Le 10 octobre, le chef de la junte nigérienne, le général Abdourahamane Tiani, a signé un décret retirant provisoirement leur nationalité nigérienne à neuf personnes liées à l'ancien président Mohamed Bazoum, qui a été renversé en juillet 2023 et reste détenu arbitrairement. Le décret est basé sur une ordonnance antérieure instituant une base de données de personnes soupçonnées de terrorisme.
Ces neuf personnes, qui ont occupé des postes importants au sein du gouvernement de Mohamed Bazoum, sont toutes actuellement en exil. Parmi elles figurent Rhissa Ag Boula, ancien conseiller de Mohamed Bazoum ; Karingama Wali Ibrahim, ancien chef de la garde présidentielle ; le général Mahamadou Abou Tarka, chef de la Haute Autorité à la Consolidation de la Paix, qui met en œuvre des processus de paix avec les groupes rebelles ; ainsi qu’Amadou N'Gade Hamid et Abdou Pagoui Hamidine, deux anciens membres du cabinet.
Le décret accuse les neuf personnes de « mener des activités susceptibles de perturber la paix et la sécurité publiques » et de « complot contre l'autorité de l’État et de trahison », entre autres chefs d'accusation. En septembre 2023, la junte avait lancé des avis de recherche contre 20 personnalités du gouvernement de Mohamed Bazoum, dont certaines sont aujourd'hui déchues de leur nationalité.
« Le Niger est à la dérive », a déclaré Abdou Pagoui Hamindine, l'un des anciens membres du cabinet, à Human Rights Watch. « Sinon, comment expliquer que dans un pays confronté à des défis sécuritaires, notamment le terrorisme, des rébellions et du banditisme transfrontalier, un opposant politique soit plus dangereux qu'un terroriste ou un chef rebelle ? »

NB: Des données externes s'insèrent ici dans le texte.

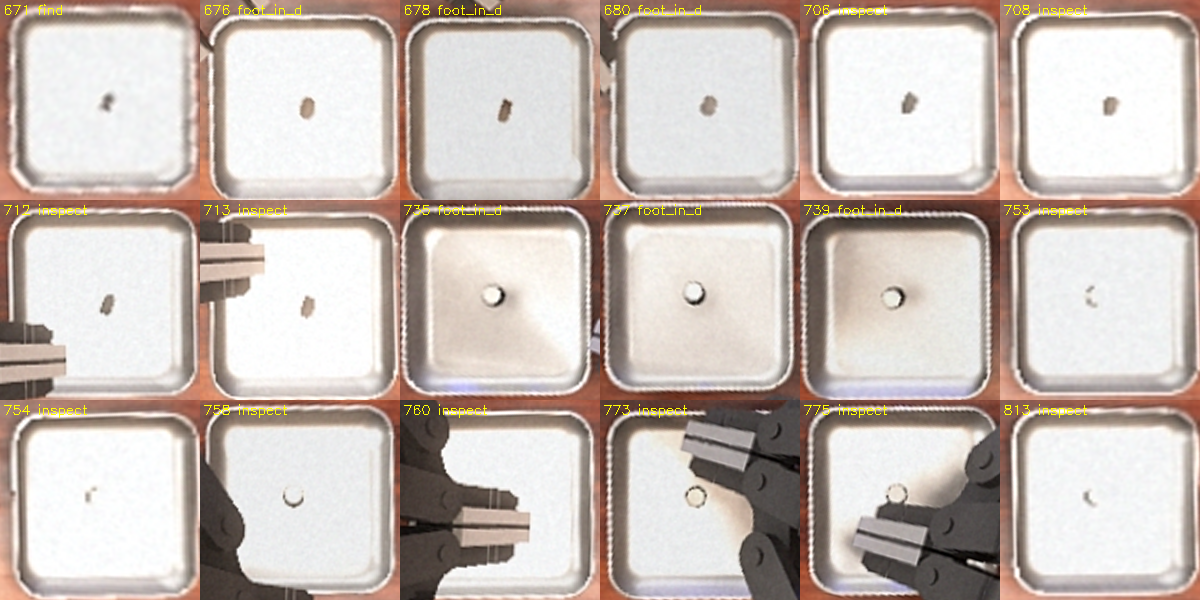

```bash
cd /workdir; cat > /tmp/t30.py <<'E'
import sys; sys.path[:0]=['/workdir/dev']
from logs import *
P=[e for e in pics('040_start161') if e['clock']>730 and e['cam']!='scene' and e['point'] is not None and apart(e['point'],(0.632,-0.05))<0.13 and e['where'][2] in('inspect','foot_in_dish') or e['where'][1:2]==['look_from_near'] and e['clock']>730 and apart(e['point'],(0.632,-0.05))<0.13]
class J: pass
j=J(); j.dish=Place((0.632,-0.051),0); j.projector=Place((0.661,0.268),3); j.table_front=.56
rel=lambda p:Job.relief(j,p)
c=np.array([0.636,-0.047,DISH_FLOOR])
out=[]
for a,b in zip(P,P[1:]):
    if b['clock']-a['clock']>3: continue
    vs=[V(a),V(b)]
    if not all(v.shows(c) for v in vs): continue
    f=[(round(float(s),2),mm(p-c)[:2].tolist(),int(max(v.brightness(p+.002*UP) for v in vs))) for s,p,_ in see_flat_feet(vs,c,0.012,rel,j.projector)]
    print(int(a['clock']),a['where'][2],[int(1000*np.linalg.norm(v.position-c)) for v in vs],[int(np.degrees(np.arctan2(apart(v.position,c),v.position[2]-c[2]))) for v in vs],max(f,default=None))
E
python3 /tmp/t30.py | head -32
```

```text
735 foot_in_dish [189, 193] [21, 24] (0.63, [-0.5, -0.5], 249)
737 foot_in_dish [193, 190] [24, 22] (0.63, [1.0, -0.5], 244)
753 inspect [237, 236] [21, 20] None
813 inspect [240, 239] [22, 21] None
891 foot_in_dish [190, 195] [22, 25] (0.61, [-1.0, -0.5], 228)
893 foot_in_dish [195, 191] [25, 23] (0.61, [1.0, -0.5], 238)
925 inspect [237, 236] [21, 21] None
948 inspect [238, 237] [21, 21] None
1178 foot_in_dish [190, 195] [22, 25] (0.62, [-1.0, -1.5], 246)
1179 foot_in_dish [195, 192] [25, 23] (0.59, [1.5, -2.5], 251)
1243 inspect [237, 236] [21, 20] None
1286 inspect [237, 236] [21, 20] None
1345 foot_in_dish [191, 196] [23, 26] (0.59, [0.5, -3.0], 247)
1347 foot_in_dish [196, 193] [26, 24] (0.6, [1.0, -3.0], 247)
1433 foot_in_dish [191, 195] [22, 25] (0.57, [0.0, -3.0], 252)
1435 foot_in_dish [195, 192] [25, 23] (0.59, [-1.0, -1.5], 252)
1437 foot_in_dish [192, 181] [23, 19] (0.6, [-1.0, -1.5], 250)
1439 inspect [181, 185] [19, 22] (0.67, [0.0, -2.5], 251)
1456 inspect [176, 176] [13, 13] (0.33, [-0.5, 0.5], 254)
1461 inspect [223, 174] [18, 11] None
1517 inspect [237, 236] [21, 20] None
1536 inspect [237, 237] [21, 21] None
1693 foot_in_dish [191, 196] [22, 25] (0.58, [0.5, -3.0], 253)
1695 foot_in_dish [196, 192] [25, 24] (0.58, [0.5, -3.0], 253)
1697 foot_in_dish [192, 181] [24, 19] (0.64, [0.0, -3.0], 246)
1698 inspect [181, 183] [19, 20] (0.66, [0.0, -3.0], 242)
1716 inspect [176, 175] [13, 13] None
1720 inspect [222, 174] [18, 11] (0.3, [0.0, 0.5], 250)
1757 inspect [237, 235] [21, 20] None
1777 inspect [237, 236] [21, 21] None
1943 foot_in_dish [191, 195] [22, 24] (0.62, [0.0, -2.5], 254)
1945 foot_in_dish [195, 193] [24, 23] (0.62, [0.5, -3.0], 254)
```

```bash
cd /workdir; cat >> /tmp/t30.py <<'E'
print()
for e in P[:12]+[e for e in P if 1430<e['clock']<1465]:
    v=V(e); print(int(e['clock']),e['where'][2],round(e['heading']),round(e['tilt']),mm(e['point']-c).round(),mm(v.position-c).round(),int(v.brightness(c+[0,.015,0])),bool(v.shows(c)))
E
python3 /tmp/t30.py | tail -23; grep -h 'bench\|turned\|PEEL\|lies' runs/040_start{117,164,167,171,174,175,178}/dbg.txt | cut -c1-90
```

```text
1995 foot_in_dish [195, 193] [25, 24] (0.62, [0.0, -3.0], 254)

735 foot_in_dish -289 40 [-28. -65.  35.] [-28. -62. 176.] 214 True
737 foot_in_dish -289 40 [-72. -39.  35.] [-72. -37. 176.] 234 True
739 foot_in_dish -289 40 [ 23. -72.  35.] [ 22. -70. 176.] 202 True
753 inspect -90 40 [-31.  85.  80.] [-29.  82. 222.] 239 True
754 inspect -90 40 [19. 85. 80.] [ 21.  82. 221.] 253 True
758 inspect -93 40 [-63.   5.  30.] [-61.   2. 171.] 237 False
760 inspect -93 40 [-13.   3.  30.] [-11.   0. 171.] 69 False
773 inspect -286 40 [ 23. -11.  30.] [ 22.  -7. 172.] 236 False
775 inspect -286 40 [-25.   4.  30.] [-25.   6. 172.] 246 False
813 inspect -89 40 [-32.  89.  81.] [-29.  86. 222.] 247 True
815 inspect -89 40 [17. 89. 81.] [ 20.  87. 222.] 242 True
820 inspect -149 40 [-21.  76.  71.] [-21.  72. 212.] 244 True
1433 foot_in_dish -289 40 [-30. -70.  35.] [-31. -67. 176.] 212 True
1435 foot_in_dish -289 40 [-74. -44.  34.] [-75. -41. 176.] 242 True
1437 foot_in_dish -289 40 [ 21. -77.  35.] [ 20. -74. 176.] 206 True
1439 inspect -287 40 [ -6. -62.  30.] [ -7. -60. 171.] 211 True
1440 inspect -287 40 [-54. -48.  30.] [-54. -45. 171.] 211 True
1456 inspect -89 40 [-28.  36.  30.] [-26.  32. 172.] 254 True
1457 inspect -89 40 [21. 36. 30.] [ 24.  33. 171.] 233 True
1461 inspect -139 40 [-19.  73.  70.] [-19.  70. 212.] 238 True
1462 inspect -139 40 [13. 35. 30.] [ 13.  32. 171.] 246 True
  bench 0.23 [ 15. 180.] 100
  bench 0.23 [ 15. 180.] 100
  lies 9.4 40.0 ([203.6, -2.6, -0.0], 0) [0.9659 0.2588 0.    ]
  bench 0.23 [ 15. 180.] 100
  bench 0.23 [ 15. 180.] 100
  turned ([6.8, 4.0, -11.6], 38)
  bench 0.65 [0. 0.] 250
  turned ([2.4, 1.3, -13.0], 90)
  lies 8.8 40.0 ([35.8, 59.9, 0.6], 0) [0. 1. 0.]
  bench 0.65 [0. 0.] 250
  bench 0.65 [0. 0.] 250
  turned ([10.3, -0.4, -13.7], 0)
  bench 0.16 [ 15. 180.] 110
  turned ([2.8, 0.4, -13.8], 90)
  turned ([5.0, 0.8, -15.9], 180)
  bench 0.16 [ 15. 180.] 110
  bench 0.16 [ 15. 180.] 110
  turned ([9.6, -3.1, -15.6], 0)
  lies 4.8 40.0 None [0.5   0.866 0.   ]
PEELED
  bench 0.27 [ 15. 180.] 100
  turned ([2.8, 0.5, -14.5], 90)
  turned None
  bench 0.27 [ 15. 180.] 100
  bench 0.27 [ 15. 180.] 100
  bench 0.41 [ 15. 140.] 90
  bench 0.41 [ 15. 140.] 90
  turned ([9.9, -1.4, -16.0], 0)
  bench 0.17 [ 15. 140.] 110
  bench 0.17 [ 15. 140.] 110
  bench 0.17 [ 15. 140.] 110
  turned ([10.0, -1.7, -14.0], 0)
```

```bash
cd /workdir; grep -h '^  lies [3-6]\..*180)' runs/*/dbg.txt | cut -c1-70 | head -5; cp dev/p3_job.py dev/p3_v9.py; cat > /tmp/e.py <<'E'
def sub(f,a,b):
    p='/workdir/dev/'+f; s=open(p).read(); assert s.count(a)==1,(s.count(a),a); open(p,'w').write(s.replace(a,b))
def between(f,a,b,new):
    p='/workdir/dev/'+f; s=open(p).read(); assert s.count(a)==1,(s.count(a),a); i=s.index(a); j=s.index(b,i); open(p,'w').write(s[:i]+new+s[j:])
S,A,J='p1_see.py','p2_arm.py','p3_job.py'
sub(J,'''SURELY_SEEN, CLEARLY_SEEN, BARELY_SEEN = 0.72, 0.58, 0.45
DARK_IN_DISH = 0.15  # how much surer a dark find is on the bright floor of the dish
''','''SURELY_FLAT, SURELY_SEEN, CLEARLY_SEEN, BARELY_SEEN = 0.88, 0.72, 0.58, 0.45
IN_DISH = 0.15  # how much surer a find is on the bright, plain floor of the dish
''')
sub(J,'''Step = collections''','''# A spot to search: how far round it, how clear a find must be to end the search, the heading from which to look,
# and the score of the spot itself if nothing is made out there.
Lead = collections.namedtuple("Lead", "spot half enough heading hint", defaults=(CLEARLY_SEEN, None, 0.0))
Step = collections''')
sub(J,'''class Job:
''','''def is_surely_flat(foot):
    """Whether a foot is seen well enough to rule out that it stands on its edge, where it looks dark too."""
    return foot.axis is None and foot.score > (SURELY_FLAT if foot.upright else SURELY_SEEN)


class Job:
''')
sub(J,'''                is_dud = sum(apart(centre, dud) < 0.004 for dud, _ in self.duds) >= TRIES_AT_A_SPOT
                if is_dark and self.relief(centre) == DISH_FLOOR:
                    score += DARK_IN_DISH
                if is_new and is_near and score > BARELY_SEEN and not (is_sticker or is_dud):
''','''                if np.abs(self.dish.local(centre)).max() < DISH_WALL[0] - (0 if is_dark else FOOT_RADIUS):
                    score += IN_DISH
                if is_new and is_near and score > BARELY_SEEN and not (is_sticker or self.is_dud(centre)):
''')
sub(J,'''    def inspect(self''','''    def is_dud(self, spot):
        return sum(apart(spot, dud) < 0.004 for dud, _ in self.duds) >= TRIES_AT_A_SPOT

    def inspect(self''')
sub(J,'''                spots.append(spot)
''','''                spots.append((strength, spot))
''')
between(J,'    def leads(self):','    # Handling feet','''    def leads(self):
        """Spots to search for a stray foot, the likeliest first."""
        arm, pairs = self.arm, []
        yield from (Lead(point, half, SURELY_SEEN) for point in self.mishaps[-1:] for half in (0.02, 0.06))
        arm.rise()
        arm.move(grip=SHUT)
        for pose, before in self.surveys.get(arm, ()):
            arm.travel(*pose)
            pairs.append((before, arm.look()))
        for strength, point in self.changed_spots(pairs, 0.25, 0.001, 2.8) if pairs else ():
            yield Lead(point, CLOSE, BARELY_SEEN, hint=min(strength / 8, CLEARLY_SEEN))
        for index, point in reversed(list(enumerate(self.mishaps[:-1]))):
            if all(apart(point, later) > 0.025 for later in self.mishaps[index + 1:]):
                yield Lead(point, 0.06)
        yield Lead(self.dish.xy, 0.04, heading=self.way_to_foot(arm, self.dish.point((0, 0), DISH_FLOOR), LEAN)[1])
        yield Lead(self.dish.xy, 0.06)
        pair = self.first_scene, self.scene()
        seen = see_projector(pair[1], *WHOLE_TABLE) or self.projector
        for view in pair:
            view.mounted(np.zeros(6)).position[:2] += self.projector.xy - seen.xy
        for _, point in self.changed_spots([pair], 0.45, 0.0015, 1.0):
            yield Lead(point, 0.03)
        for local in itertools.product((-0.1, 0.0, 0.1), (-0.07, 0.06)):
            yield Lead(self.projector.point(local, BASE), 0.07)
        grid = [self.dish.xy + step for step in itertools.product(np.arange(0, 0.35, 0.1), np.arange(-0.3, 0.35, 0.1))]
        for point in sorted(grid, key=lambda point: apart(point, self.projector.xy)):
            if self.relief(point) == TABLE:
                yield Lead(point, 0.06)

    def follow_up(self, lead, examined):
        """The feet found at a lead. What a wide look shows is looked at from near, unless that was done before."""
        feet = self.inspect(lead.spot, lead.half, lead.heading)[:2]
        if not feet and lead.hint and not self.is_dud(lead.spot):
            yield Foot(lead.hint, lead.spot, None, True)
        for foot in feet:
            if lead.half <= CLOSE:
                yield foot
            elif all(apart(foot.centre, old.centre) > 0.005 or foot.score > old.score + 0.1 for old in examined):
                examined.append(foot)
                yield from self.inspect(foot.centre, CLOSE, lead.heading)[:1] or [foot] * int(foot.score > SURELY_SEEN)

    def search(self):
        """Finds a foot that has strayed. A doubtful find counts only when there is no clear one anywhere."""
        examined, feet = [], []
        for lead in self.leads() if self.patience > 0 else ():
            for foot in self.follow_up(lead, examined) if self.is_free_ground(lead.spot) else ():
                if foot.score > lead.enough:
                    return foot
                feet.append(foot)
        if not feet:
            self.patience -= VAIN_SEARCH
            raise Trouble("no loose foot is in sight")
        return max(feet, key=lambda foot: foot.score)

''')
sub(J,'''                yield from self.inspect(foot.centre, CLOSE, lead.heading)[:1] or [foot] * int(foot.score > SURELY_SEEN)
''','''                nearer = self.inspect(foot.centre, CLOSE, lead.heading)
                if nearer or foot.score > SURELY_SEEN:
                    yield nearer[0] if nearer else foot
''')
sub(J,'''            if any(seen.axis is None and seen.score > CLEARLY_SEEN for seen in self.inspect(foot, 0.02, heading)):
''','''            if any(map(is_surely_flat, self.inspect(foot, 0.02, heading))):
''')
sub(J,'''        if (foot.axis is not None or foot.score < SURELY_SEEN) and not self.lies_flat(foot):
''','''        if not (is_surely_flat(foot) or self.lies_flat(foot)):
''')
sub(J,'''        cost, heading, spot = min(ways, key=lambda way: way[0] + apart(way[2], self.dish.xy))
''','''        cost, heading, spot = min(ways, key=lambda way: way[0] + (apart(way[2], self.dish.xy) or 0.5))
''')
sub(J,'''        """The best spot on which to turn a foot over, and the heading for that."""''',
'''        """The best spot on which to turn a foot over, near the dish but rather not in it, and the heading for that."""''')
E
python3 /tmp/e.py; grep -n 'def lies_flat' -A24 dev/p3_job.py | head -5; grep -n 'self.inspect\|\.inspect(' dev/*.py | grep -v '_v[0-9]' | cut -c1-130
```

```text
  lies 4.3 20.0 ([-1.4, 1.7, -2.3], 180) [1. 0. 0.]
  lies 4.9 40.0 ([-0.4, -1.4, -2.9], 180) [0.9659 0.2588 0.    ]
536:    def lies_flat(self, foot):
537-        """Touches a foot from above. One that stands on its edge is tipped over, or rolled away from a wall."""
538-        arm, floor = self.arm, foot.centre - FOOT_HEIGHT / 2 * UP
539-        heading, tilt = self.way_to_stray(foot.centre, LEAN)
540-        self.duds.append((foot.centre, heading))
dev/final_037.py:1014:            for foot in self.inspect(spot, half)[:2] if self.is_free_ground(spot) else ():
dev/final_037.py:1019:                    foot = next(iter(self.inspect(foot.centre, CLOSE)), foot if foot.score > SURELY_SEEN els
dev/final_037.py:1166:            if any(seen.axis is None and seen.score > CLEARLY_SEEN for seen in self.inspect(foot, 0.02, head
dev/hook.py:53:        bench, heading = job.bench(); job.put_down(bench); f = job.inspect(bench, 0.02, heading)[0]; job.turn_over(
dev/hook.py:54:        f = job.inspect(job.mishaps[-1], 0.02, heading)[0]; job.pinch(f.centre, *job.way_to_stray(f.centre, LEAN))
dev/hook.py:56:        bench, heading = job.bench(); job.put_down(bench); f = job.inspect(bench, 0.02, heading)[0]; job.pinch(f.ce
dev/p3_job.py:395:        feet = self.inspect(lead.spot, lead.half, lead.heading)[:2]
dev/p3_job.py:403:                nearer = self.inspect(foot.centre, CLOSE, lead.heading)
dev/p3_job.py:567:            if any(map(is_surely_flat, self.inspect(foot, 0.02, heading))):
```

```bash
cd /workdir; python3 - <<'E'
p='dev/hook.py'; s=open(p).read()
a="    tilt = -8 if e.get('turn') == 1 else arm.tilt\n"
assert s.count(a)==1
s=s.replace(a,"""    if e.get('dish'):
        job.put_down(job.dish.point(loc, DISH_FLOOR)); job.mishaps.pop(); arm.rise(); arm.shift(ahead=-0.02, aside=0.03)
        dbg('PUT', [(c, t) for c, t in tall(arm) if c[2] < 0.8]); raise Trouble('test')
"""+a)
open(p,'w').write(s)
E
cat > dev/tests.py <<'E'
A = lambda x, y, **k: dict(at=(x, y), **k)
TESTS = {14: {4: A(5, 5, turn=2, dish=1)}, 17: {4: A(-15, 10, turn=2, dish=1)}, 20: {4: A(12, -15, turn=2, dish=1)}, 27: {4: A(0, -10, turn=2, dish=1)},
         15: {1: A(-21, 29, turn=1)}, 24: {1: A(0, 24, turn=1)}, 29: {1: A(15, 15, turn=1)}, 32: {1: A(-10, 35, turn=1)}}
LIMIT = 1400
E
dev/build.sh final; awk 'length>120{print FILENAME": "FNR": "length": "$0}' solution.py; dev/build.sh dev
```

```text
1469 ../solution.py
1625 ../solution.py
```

Human Rights Watch a exprimé ses inquiétudes quant au fait que la base de données sur le terrorisme ne respecte pas certains principes internationaux en matière de droits humains en fixant des critères d'inclusion trop larges, en privant les personnes inscrites d'une procédure régulière et en l'absence d'un mécanisme d'appel adéquat. Elle met également en péril les droits à la vie privée et accroît le risque d'apatridie. Le Niger est un État partie à la Convention des Nations Unies sur la réduction des cas d'apatridie, qui interdit de priver une personne de sa nationalité si cela la rend apatride. L'une des personnes concernées a déclaré que huit des neuf personnes déchues de leur nationalité ne possédaient qu'un passeport nigérien.
Sans nationalité, des individus et leurs familles pourraient être privés de protections juridiques et sociales à l'étranger et empêchés de retourner au Niger, ce qui est pourtant leur droit en vertu du droit international relatif aux droits humains. Les autorités devraient cesser de manipuler les droits des citoyens, abroger le décret et suspendre l'utilisation de la base de données sur le terrorisme.